RPM Nationals is a Top Shelf Event
On an air strip in the middle of California, history was recreated, and new memories were thrown into high-gear. In the mid 1930’s there was a car club called the RPM’ers who held drag races in San Diego, but when they lost access to their drag strip the club fell apart. Fast forward, 90 or so years and hot rodders Justin Baas and Russ Hare are recreating history in Santa Margarita Park. With the permission of the original RPM’ers, they have recreated the RPM Nationals Car Club and Drag Races. Now in its second year, RPM Nationals has become a modern-day beacon of traditional hot rodding culture on the West Coast.
“American ingenuity in the 20th century was responsible for creating some of the most unique manmade creations of human existence,” said owner and racer, Bobby Green of the Old Crow Speed Shop. “We should never take this for granted. Instead we should celebrate it and share these accomplishments with newer generations. Events like this do just that.”
Compared to last year, the number of cars racing was about the same, but the quality of cars and the racing itself were up. It felt like there was twice as many spectators in attendance this time around. Racers came from all over California and Oregon; one car and racer even made the voyage all the way from Germany.
But this year, just like last year, the flathead races and racers were infinitely more approachable than modern-day racing. First and foremost—the little sputters of flatheads and four-bangers doesn’t shake you to your core like a nitro burning funny car on a drag strip hundreds of yards away from you. At RPM Nationals you can get close, you can see the driver’s faces, and they can hear you cheer them on.
A few standouts worth noting include the Eddie Dye 1929 Ford roadster. This sexy little roadster was on the short list for a 2018 AMBR award earlier in the year, so to see the historic roadster ripping it up on the blacktop with its world-class paint job and flawless chrome was, needless to say, very impressive. Equally cool, was Marc Nelson’s garage-built belly tanker. There was something there for everyone—but I have to say, seeing a 36 chopped Ford taildragger by Carrillo Customs banging through the gears was one my favorites to watch.
First time vintage flathead racer Steve Gonzalez from Southern California was out on the track racing a 1930 Ford roadster with an 8ba motor that was hopped up with a Schneider Cam and Cyclone Heads. “It was an amazing feeling to finally race what I’d been building since January,” he said. “I was happy to simply make it to the finish line.
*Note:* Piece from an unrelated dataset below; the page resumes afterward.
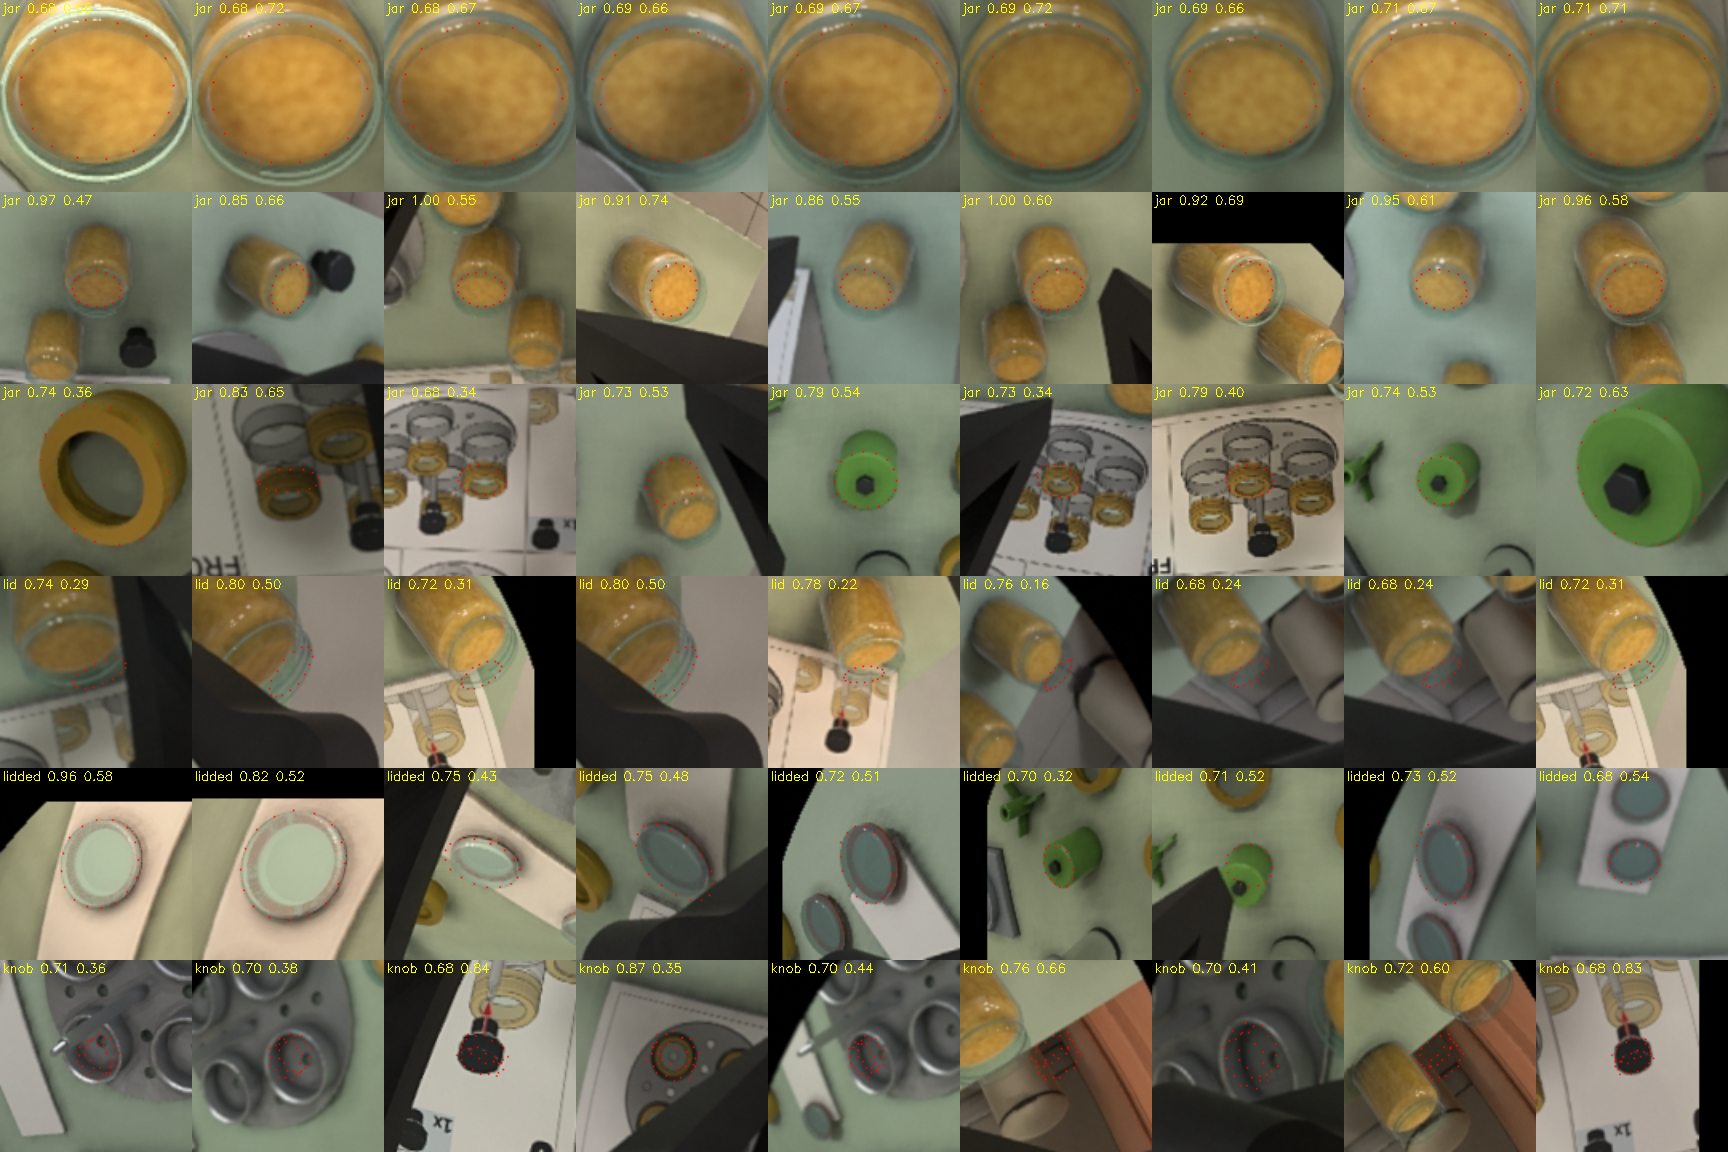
It was more than a race for me, it was truly a life moment to have my daughter cheering for me from the sideline.” Steve’s young daughter and her grandparents were watching from the hay bales further on down the 1/8 mile track.
(I met Steve when he was pushing his model A by himself—so I threw my substantial weight behind it, to get him closer the starting-line. Steve was so excited to race and all I was doing that day was wishing I was racing. For the rest of the day, I caught most of his races on video for him. I learned in the process of writing this blog, a few weeks after the race, that his wife had passed away from cancer. Steve would have been fine that day without me—he didn’t need or ask for my help. Being a part of Steve’s experience gave meaning to the day for me—I was truly sorry to learn about his loss but I am thankful we were able to work together that day to create a few new fun memories.)
In other races that day, the female racers went largely undefeated. This is something that was highly unlikely to have happened in the 30’s, but the female racers were dominant at RPM Nationals 2018. Several of the winners in 2018 had won previously in 2017, but not without upgrades to remain competitive in their classes. Winners of the day took home prizes like vintage hubcaps, race intakes, drop axels and big smiles.
I think everyone won that day – well maybe not the Hoppin’ Mad Bunny. Inside joke: no bunnies were harmed in the racing at Santa Margarita Park.